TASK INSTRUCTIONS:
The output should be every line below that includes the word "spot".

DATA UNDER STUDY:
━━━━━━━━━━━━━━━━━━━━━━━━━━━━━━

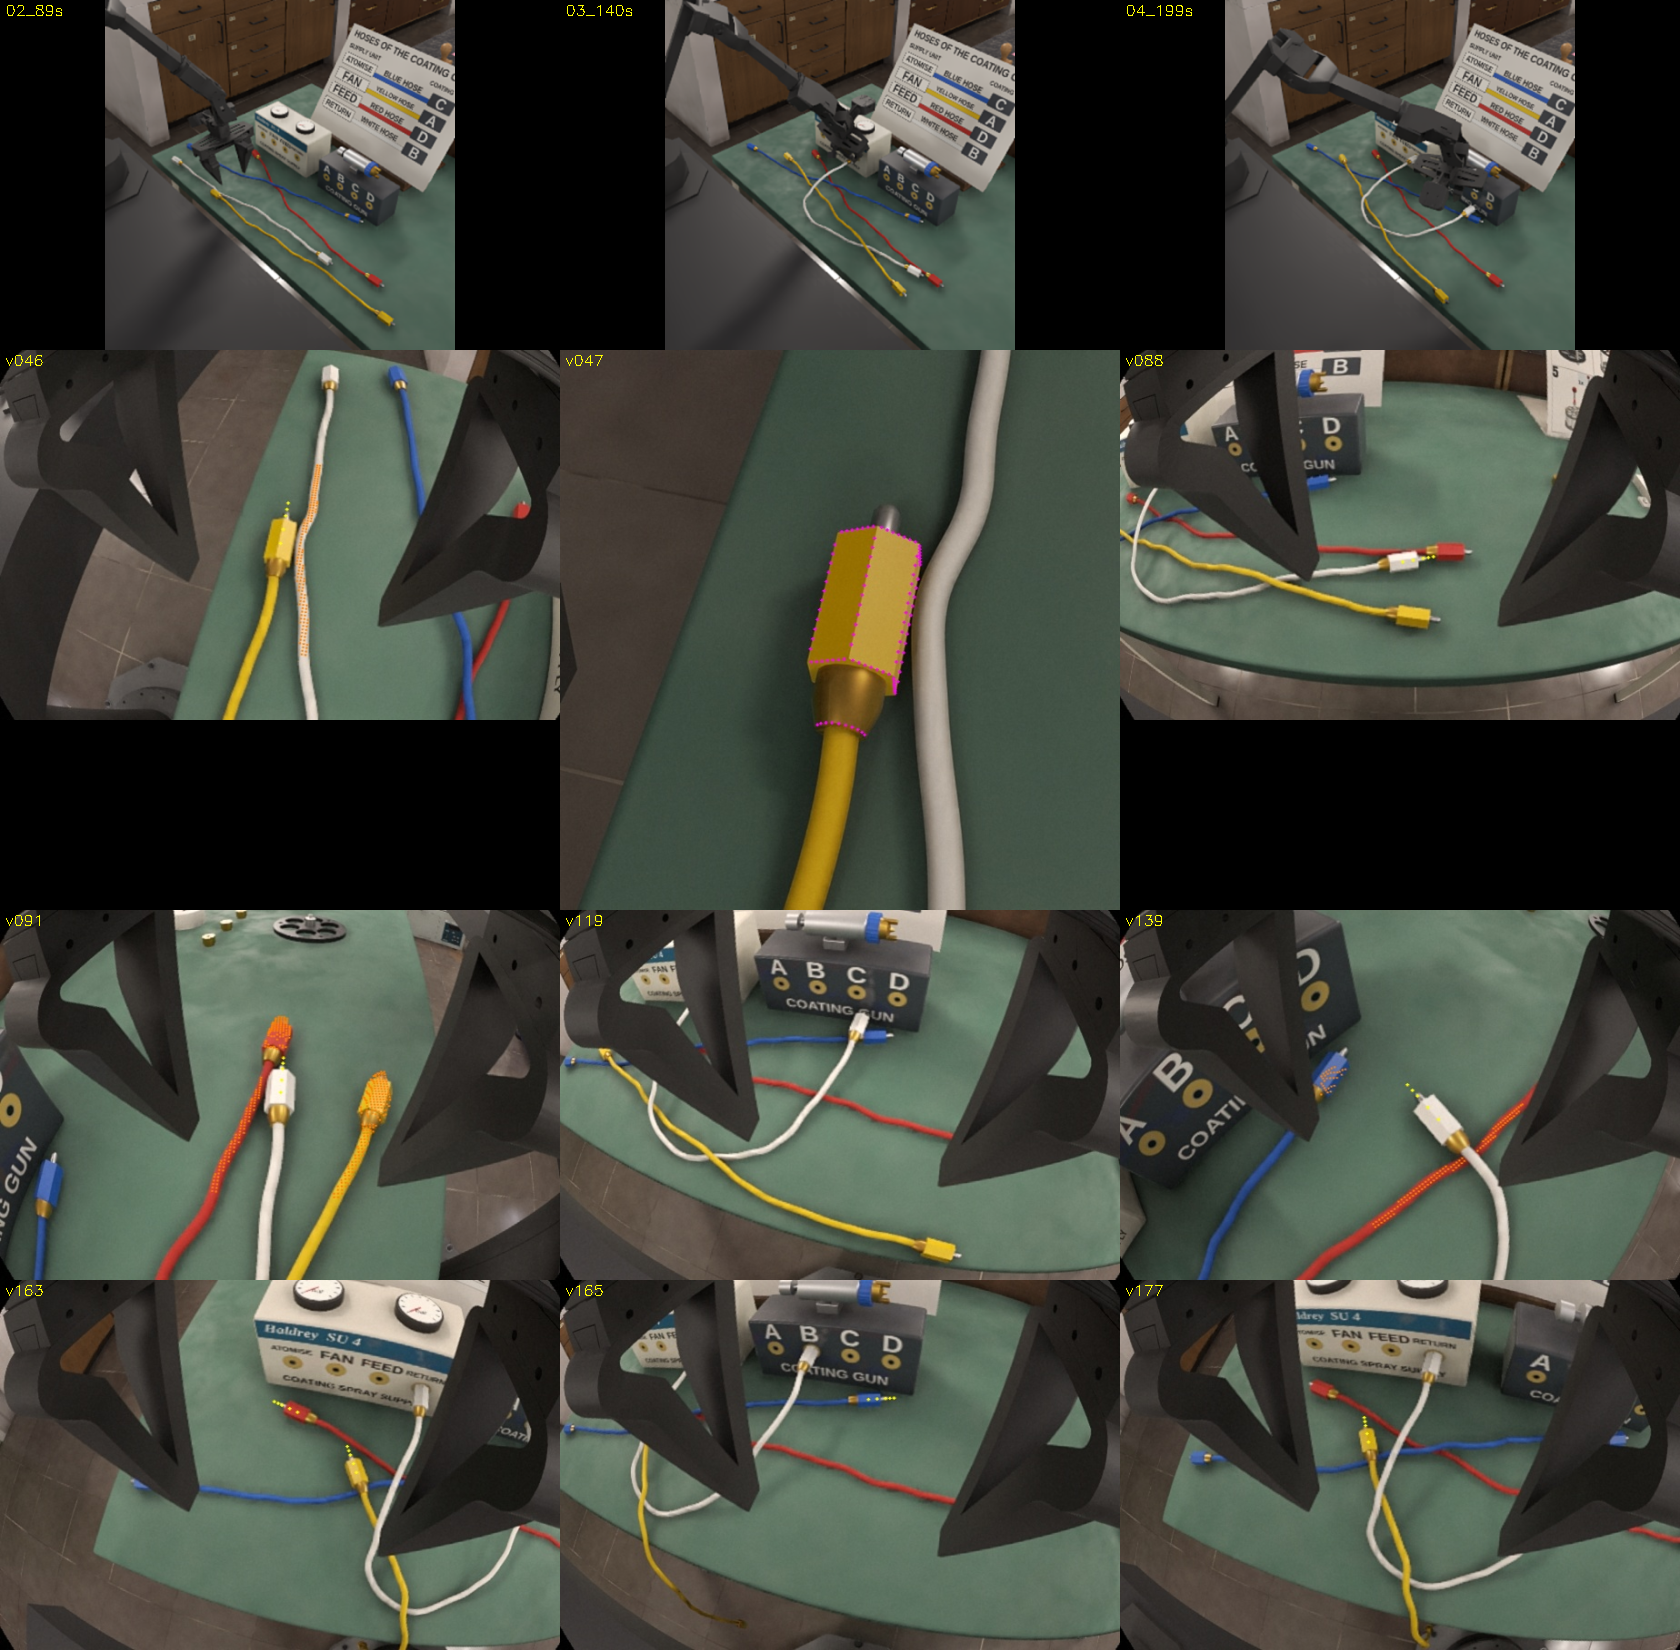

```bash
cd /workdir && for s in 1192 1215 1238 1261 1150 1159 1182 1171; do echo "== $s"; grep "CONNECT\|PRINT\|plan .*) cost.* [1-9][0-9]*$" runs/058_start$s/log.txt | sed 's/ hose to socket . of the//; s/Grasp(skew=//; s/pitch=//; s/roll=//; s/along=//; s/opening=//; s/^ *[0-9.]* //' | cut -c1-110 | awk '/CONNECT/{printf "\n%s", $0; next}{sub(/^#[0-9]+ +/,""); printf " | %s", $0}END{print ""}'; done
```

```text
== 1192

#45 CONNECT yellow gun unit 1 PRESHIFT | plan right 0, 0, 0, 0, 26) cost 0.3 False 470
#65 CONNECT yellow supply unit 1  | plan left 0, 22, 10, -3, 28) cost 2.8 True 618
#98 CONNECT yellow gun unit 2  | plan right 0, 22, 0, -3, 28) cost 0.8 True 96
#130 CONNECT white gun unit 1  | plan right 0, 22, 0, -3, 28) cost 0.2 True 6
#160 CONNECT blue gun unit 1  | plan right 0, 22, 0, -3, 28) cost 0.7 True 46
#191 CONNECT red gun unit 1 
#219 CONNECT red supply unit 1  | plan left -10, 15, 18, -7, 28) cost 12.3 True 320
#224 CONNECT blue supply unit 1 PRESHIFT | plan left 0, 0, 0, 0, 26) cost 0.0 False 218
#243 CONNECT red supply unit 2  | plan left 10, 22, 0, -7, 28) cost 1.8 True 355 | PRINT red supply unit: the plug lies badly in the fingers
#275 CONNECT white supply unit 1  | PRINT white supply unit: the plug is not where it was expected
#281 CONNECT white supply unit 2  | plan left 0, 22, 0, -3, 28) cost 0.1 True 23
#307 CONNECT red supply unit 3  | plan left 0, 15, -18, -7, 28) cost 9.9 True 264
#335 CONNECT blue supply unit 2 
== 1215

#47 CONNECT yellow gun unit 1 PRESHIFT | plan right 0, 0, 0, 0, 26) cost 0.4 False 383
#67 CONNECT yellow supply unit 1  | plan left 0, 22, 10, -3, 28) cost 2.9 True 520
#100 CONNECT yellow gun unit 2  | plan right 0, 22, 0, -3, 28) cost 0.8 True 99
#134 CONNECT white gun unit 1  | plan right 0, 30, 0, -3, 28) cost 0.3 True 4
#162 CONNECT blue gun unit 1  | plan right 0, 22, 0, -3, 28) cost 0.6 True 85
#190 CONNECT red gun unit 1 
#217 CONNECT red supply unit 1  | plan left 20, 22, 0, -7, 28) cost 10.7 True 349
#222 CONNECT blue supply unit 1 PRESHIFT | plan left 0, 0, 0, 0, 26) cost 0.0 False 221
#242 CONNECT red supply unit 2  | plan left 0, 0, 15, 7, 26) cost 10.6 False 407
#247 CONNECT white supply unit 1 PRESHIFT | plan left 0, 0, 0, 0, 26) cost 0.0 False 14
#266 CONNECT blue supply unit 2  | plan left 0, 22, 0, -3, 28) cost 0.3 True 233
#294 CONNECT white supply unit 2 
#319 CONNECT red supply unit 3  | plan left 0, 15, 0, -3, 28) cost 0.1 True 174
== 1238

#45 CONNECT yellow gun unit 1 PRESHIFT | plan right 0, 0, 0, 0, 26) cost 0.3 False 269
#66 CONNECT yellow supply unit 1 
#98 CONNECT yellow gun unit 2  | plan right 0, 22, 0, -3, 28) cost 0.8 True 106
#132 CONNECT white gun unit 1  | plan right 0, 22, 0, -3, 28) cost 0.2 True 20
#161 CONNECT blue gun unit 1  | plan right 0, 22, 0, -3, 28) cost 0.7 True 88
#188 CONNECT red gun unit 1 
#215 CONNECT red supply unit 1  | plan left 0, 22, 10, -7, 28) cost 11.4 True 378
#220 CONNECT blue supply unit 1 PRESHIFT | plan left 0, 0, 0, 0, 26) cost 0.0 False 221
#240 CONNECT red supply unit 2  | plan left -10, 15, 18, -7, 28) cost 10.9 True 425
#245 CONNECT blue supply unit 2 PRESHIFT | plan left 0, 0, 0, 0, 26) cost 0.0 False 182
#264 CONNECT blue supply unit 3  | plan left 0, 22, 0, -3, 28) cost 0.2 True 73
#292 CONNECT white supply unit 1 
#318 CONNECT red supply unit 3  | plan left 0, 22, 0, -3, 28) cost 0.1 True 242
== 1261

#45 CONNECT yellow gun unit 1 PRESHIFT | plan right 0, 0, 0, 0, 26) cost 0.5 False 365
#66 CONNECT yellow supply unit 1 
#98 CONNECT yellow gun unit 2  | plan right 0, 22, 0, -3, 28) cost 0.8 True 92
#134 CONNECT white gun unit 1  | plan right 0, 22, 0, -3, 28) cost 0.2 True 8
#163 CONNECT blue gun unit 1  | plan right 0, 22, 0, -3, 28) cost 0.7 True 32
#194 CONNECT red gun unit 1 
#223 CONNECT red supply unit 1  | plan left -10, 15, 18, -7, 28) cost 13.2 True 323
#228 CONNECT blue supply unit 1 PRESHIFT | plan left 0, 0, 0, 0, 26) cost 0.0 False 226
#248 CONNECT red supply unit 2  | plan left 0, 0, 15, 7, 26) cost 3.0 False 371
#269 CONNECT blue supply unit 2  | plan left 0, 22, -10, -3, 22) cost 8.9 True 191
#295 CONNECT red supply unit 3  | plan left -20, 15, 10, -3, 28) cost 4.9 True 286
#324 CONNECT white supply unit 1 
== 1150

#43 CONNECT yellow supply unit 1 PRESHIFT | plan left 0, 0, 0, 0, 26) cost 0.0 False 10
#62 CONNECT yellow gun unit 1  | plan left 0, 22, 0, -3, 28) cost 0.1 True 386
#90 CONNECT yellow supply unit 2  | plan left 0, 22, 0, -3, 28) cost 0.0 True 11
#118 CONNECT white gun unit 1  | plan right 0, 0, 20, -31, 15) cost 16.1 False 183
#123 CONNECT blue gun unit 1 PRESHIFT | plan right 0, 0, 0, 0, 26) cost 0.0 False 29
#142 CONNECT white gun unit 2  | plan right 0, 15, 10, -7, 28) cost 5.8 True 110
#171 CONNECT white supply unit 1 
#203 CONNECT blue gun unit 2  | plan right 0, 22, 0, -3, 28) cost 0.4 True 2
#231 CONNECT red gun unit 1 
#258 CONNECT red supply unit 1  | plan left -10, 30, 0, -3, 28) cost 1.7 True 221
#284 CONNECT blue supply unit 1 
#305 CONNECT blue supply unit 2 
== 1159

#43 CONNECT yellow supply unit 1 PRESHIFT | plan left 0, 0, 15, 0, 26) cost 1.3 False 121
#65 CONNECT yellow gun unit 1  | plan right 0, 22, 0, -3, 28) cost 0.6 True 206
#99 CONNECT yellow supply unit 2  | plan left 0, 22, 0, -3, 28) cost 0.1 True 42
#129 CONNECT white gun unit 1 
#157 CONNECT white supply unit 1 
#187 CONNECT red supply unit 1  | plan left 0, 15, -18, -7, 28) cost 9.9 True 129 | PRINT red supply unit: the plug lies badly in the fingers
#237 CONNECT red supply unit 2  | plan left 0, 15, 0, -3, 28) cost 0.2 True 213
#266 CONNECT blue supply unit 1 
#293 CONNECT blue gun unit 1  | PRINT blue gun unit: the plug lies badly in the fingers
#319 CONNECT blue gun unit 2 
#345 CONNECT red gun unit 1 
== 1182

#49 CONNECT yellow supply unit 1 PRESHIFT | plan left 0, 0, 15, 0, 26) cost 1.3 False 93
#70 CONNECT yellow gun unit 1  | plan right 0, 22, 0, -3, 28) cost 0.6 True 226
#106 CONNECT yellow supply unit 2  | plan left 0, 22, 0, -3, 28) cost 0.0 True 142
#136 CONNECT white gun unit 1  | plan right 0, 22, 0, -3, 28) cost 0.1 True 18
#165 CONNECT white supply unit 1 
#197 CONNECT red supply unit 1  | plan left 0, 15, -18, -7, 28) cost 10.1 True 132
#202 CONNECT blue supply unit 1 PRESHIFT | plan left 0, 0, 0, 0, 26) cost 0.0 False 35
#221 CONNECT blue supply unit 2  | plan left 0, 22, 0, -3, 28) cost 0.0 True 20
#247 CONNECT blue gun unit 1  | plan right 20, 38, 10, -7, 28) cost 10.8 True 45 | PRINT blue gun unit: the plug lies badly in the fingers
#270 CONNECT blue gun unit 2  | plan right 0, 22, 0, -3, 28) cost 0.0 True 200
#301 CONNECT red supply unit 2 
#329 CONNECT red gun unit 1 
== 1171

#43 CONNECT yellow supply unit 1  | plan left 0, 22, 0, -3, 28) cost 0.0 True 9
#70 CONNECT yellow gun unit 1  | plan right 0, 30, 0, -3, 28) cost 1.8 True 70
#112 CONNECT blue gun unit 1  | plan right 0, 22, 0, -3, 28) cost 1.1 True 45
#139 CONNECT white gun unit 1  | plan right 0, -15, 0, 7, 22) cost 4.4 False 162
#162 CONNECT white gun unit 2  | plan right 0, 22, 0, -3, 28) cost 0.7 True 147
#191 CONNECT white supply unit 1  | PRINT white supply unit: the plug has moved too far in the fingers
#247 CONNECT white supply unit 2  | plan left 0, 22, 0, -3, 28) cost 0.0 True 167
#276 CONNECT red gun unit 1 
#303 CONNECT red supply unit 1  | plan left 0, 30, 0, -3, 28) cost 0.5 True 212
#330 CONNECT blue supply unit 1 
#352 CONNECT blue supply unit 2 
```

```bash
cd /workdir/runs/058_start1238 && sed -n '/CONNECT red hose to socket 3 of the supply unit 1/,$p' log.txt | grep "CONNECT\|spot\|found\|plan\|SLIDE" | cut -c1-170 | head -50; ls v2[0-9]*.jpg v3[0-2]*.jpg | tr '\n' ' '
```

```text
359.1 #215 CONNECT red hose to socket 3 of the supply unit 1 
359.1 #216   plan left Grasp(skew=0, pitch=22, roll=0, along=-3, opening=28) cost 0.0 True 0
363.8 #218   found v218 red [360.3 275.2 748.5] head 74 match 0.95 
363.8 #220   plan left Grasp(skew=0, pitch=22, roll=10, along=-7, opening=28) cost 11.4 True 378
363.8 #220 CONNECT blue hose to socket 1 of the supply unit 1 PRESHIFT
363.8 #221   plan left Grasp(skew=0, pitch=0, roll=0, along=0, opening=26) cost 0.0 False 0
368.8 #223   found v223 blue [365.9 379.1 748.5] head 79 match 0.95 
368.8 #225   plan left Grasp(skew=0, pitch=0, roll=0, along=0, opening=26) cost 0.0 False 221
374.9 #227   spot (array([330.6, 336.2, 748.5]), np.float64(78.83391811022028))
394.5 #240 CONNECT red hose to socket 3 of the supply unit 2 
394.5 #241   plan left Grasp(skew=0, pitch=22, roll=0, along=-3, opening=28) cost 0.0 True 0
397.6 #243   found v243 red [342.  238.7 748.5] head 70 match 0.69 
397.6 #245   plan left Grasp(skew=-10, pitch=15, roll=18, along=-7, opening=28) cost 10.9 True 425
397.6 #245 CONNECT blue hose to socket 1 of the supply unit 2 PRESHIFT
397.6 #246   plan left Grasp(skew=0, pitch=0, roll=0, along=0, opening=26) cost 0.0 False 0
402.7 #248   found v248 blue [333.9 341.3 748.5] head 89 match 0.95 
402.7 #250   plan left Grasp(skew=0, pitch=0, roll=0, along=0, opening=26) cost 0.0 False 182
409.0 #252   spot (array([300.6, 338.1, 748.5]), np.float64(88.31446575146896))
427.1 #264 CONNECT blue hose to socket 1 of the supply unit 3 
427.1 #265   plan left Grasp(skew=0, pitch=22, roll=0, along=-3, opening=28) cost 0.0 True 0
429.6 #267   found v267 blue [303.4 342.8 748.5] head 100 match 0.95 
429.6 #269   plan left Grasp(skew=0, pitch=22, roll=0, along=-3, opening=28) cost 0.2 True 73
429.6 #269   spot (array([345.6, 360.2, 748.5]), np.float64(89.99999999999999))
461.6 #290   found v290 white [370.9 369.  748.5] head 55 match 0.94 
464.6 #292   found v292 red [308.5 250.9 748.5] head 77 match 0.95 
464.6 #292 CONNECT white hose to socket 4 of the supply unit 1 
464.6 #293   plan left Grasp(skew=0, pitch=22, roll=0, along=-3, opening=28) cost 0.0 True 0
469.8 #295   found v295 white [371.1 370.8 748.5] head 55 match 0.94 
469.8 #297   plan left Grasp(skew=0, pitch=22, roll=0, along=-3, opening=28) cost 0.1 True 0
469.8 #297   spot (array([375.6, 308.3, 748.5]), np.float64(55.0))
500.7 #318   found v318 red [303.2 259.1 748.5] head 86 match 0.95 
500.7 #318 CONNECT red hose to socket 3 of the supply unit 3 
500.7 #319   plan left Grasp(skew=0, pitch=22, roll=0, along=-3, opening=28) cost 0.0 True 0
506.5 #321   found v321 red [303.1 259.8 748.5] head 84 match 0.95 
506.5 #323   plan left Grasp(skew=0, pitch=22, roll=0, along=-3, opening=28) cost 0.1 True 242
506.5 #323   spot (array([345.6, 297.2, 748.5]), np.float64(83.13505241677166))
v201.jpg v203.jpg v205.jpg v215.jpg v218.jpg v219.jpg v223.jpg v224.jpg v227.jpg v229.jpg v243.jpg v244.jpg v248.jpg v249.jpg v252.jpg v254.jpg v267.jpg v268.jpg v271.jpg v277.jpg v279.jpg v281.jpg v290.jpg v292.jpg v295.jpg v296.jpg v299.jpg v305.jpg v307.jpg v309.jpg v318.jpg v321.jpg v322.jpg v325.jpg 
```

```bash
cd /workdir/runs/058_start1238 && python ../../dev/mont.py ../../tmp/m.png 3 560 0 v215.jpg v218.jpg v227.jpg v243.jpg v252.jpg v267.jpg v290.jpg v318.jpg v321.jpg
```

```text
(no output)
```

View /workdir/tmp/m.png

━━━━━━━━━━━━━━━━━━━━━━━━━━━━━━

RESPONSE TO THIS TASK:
cd /workdir/runs/058_start1238 && sed -n '/CONNECT red hose to socket 3 of the supply unit 1/,$p' log.txt | grep "CONNECT\|spot\|found\|plan\|SLIDE" | cut -c1-170 | head -50; ls v2[0-9]*.jpg v3[0-2]*.jpg | tr '\n' ' '
374.9 #227   spot (array([330.6, 336.2, 748.5]), np.float64(78.83391811022028))
409.0 #252   spot (array([300.6, 338.1, 748.5]), np.float64(88.31446575146896))
429.6 #269   spot (array([345.6, 360.2, 748.5]), np.float64(89.99999999999999))
469.8 #297   spot (array([375.6, 308.3, 748.5]), np.float64(55.0))
506.5 #323   spot (array([345.6, 297.2, 748.5]), np.float64(83.13505241677166))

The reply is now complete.